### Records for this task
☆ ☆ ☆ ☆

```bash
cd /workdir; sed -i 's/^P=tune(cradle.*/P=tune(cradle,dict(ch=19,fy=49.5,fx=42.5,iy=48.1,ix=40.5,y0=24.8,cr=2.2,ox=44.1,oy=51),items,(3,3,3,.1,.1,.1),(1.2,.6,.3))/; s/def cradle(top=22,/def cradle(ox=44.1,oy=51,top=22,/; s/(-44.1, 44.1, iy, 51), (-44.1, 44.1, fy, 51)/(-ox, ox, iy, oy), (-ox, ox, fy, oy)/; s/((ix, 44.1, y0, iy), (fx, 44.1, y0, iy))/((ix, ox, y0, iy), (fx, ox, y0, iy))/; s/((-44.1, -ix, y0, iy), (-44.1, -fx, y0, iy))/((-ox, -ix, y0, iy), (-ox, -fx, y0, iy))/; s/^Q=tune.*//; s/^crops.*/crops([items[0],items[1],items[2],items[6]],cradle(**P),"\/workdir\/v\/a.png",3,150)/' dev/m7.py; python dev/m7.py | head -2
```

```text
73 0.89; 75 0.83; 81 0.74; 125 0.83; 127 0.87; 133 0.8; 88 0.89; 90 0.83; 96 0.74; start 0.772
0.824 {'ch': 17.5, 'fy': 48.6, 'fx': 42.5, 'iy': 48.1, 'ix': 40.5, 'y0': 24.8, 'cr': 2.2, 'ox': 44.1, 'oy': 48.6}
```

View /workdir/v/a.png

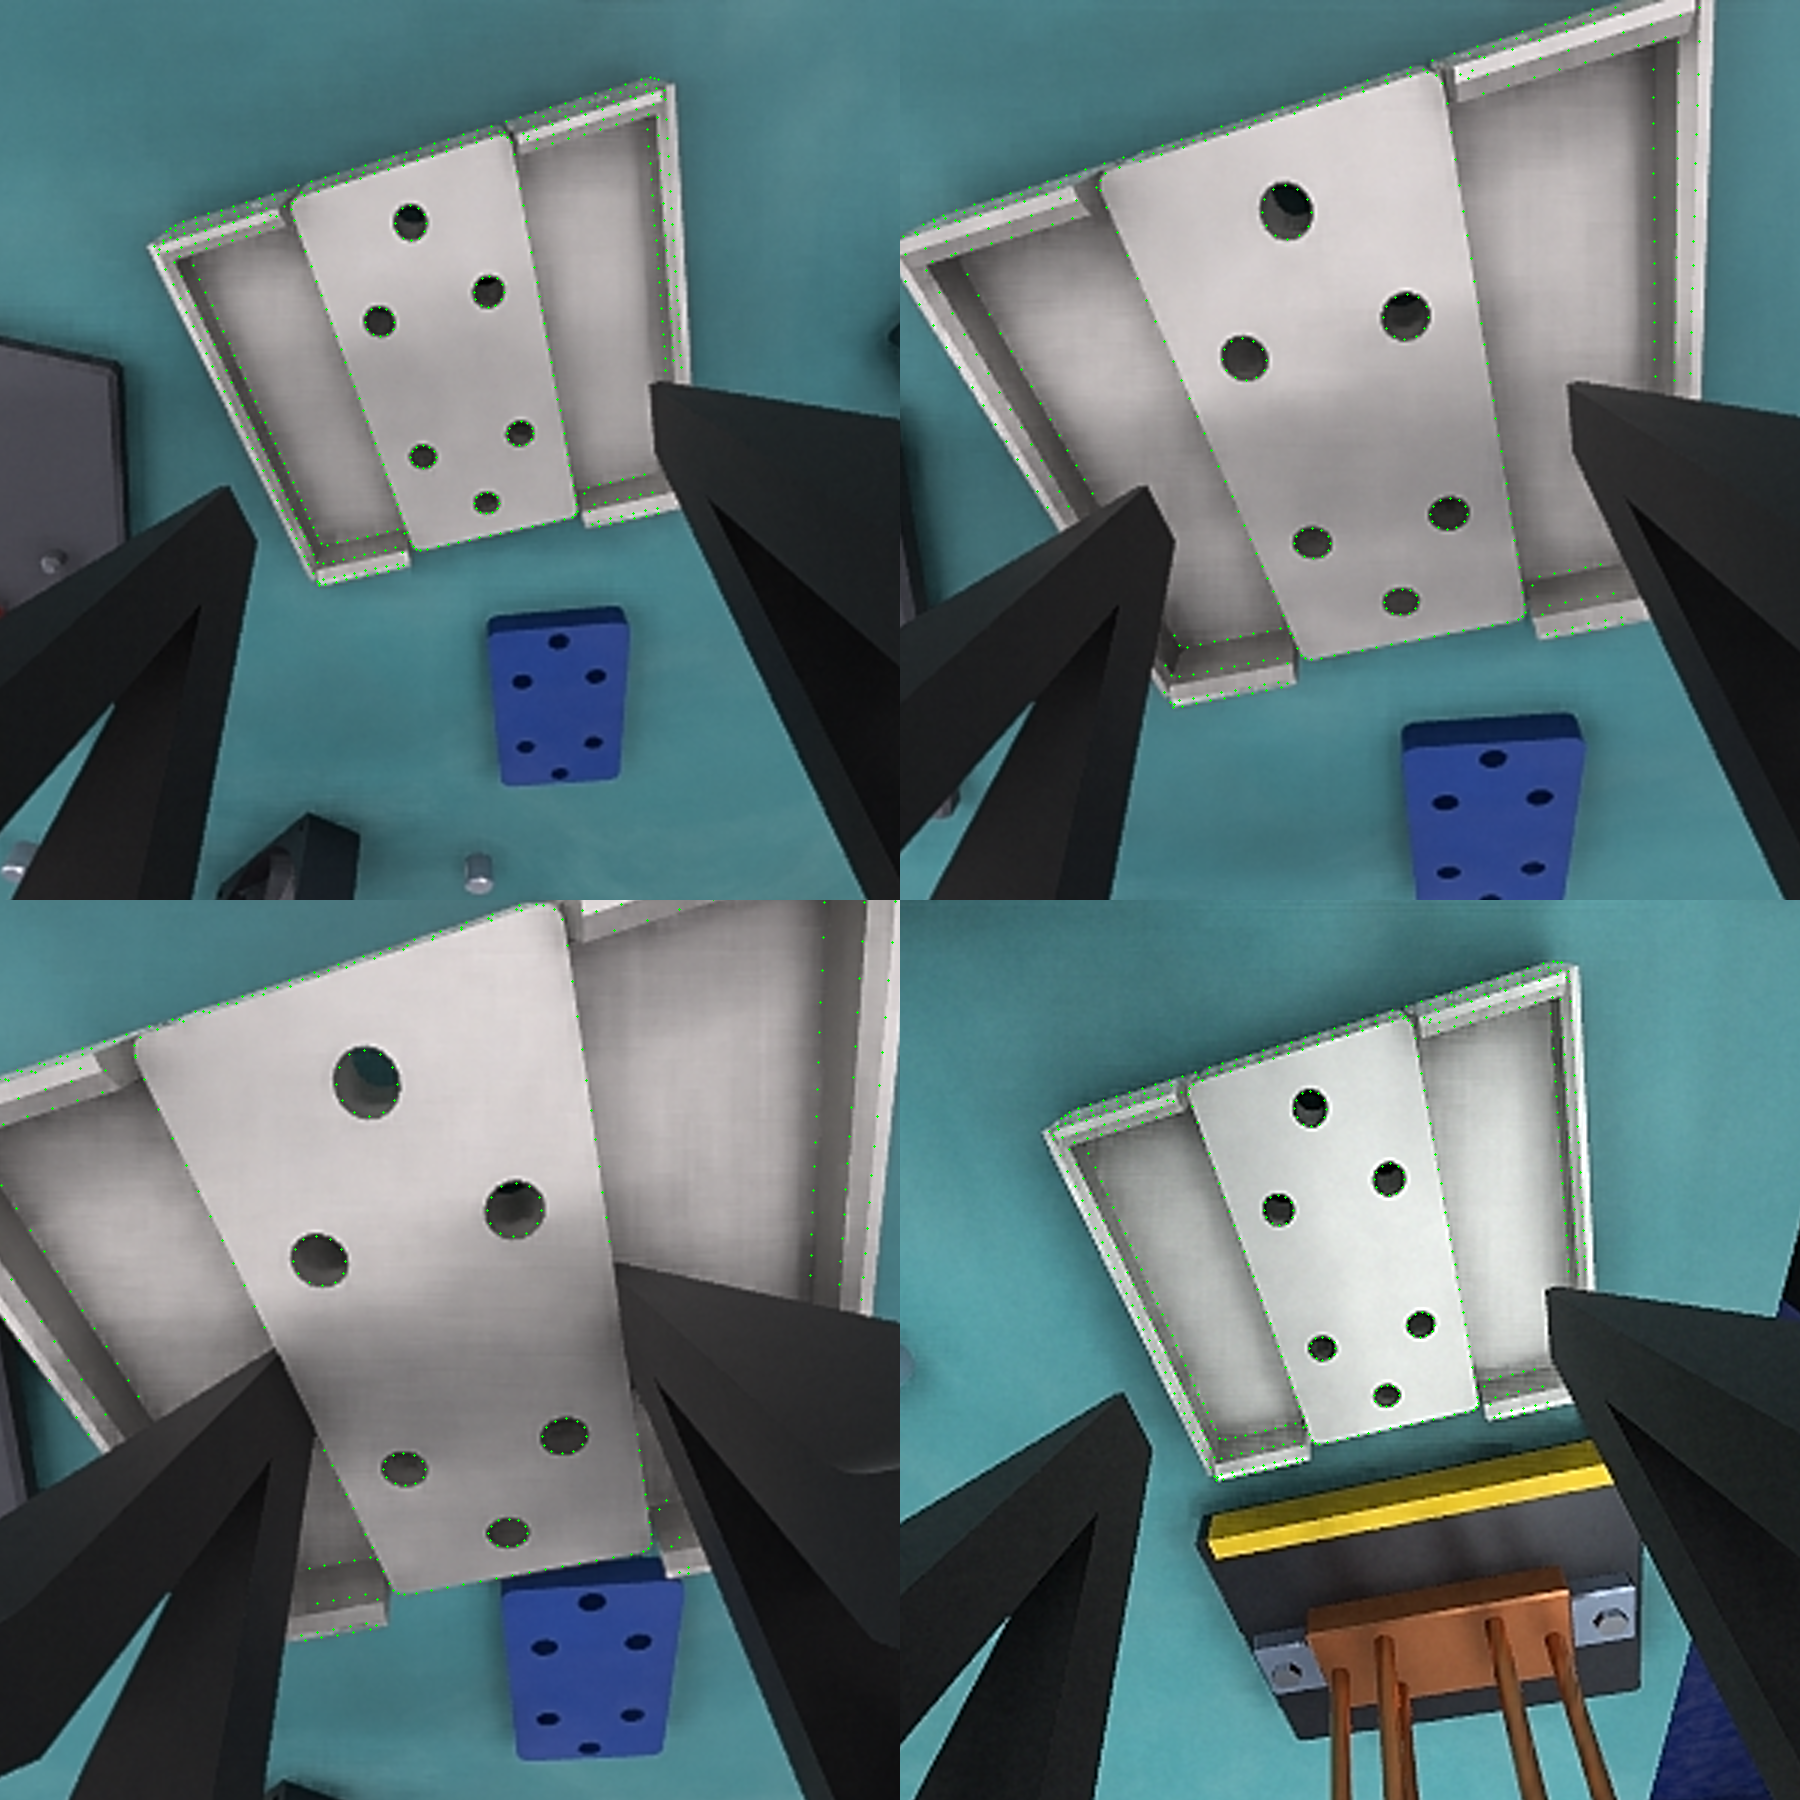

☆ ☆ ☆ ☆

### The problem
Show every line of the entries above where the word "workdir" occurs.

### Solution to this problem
cd /workdir; sed -i 's/^P=tune(cradle.*/P=tune(cradle,dict(ch=19,fy=49.5,fx=42.5,iy=48.1,ix=40.5,y0=24.8,cr=2.2,ox=44.1,oy=51),items,(3,3,3,.1,.1,.1),(1.2,.6,.3))/; s/def cradle(top=22,/def cradle(ox=44.1,oy=51,top=22,/; s/(-44.1, 44.1, iy, 51), (-44.1, 44.1, fy, 51)/(-ox, ox, iy, oy), (-ox, ox, fy, oy)/; s/((ix, 44.1, y0, iy), (fx, 44.1, y0, iy))/((ix, ox, y0, iy), (fx, ox, y0, iy))/; s/((-44.1, -ix, y0, iy), (-44.1, -fx, y0, iy))/((-ox, -ix, y0, iy), (-ox, -fx, y0, iy))/; s/^Q=tune.*//; s/^crops.*/crops([items[0],items[1],items[2],items[6]],cradle(**P),"\/workdir\/v\/a.png",3,150)/' dev/m7.py; python dev/m7.py | head -2
View /workdir/v/a.png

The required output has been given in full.